Butler argues that sex is a socially constructed  category stemming from social and cultural norms within a context that is reflective upon history and social/political aspects. Butler develops their performative theory of gender through the analysis of drag queens in order to prove that a gender identity is not a manifestation of something that comes naturally, but rather a product of actions and behavior that counts as performative. Butler argues that utterances, gestures, apparel, behaviors, even the fringe or taboos all work collectively to produce what is perceived as an essential masculine and feminine identity. This is problematic because it enable people to police another person’s gender identity, sexual orientation, gender, and validate/invalidate their own experiences.

Within this piece she outlines the relationship between the body and societies that construct them. Butler undermines the grounds in which modern theory attempts to frame which is a static understanding of identity markers that ignore the contracted nature of identity. Butler builds on Foucault (who is the go to guy which many gender studies theorists turn to) and his claim that “the body is a plane of inscription”. From what we know about his work from “The History of Sexuality” it is apparent how normative and juridical powers can mold and form impressions onto bodies. Institutions within both of these schools of power are tethered to their own beliefs that are reflective of political and social dynamics that can affect people (mentally/physically) and their perceptions. Butler highlights how bodies are under constant scrutiny of social norms where society and history construct their own values and meaning through their process of inscription to which the body indicates.
The affects that social norms have over bodies is where Butler references Mary Douglas’s diagnosis that the body and it’s limits are never only cosmetic or physical. They have the potential to be articulated into larger social orders.
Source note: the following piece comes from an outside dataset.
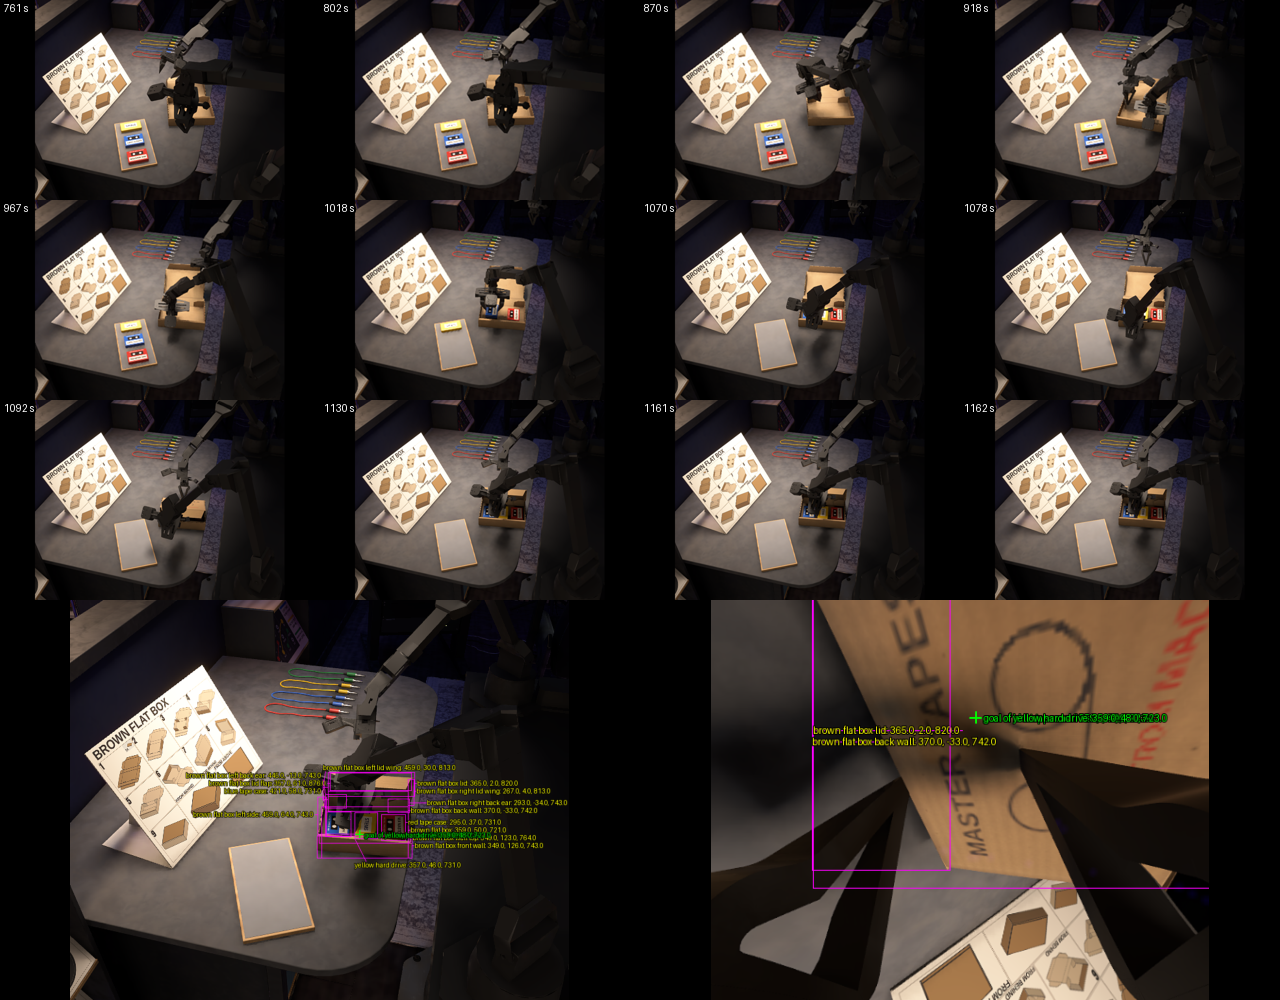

This process of construction allows for specific practices and bodies to be perceived as threats to he social order. Butler uses the AID’s epidemic and the media’s deviation of male homosexuals and other non normative sexualities. IT is because of this process that homosexuality was deemed unnatural and uncivilized. This goes against Butler’s stance that no one is born with a specific gender, therefor the performative gender identity of homosexuals is just as valid and the performative gender identity of a straight person. This helps combat the process in which specific practices and bodies are perceived as threats to society.
Butler uses Kristeva to help them formulate the concept of “the other” which is created by the repetition of something that is originally central to the body. Which leave us to question, how and why are these norms produced? Butler argues this yearning for inner coherence works to conceal the deviant iterations that exist along sexual contexts. This includes situations where gender, sex, and sexuality don’t align with each other to breach the understandings of the body. These bodies disrupt conventional understandings and reveal valued ideals as normative and fictional. Butler builds upon Foucault again to argue that the self is constructed outside of the body, hence the soul is never preexistent as it is presented in Western culture. Instead, the subject is defined by the actions being made by the body. Butler understands that social norms which are built on fiction and normative enforced ideals prioritize political rules and disciplinary practices which assist in producing subjects.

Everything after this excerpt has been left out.